Maria is the one who comes up with all the clever plans, and while she’s there to see them enacted, she doesn’t take part in the action. Her character has a level of tact and subtlety that the other, more boisterous comic characters do not have.She still embodies the Twelfth Night season, with her trickery, but in a different way to the others. Maria is seen by audiences as a cleverer schemer due to her taking herself out of the direct action. Despite being a professional fool, Feste is the least foolish of the four comical characters.
His status as a fool allows him to speak freely about the other characters under the guise of foolishness, and his comments are amongst the wisest in the play. “The more fool, [Olivia], to mourn for your brother’s soul, being in heaven. ” (I. v.

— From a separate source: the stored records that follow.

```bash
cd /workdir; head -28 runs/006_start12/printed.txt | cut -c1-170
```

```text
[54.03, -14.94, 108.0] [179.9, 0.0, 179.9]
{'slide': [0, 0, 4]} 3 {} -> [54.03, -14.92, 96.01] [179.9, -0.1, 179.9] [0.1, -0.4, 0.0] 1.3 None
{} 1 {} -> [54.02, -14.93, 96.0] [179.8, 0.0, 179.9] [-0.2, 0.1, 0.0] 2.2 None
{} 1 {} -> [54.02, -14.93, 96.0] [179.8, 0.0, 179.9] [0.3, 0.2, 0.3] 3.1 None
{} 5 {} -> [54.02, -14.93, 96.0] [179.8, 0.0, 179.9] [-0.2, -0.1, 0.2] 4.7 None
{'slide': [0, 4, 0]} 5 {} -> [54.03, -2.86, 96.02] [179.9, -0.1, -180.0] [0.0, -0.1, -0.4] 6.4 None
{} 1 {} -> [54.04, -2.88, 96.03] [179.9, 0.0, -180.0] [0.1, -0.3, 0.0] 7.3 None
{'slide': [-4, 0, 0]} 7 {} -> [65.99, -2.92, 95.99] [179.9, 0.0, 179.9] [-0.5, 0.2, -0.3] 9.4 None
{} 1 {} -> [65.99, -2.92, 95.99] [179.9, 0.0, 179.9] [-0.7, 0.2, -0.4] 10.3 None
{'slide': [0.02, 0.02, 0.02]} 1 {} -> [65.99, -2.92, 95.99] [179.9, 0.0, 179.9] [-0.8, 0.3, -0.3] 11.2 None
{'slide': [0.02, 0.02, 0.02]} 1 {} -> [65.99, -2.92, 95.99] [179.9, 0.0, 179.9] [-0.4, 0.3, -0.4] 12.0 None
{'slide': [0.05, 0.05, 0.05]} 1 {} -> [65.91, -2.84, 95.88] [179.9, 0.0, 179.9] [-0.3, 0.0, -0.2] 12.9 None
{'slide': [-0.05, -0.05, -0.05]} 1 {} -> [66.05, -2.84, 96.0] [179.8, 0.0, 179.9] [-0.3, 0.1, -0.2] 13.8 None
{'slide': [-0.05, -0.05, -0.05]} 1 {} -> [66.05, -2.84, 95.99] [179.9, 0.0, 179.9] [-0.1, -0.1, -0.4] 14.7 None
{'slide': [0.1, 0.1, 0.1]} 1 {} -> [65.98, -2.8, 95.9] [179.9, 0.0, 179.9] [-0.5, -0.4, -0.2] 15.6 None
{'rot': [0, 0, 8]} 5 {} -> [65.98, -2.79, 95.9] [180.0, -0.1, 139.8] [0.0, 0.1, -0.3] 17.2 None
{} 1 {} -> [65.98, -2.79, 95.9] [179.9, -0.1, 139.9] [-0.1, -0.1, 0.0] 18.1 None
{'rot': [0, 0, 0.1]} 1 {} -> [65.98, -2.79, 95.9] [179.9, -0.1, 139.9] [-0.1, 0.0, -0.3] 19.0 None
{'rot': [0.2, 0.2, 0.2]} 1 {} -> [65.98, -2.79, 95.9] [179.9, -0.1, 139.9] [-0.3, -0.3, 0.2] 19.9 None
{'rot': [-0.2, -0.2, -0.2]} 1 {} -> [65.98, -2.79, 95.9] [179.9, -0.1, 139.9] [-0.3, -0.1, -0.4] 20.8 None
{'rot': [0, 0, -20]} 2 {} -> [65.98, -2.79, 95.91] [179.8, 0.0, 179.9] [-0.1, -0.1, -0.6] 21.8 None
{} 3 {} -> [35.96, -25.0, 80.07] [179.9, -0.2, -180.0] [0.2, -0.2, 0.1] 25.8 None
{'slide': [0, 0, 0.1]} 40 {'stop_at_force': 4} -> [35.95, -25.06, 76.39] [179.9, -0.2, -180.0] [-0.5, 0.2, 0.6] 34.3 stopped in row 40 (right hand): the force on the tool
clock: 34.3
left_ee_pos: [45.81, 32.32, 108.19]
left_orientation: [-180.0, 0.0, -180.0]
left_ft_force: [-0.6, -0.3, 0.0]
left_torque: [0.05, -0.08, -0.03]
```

3-4)He questions why Olivia is mourning her dead brother, when she is certain that he is at peace in heaven. Feste does not engage in the foolish behaviour of the other trio. He comments on what has happened, and sometimes even predicts what is going to happen. When he is present for the action, he watches without impacting. Feste has a lack of emotional involvement that no other character displays, all the more unusual in a play so focused on love. This makes his role as a commentator all the more appreciated by the audience, as he provides an unbiased view of the story and its characters.
The varying personalities and roles of the four seemingly explicitly comic characters make each characters contributions to the plot more interesting. The four different types of foolishness displayed by Sir Toby Belch, Sir Andrew Aguecheek, Maria, and Feste, all lead to different consequences for the characters. As a group, they embody the chaotic Twelfth Night festival, but they also all play separate roles in driving the story forwards. Their differences allow them to all be appreciated as individual and important characters.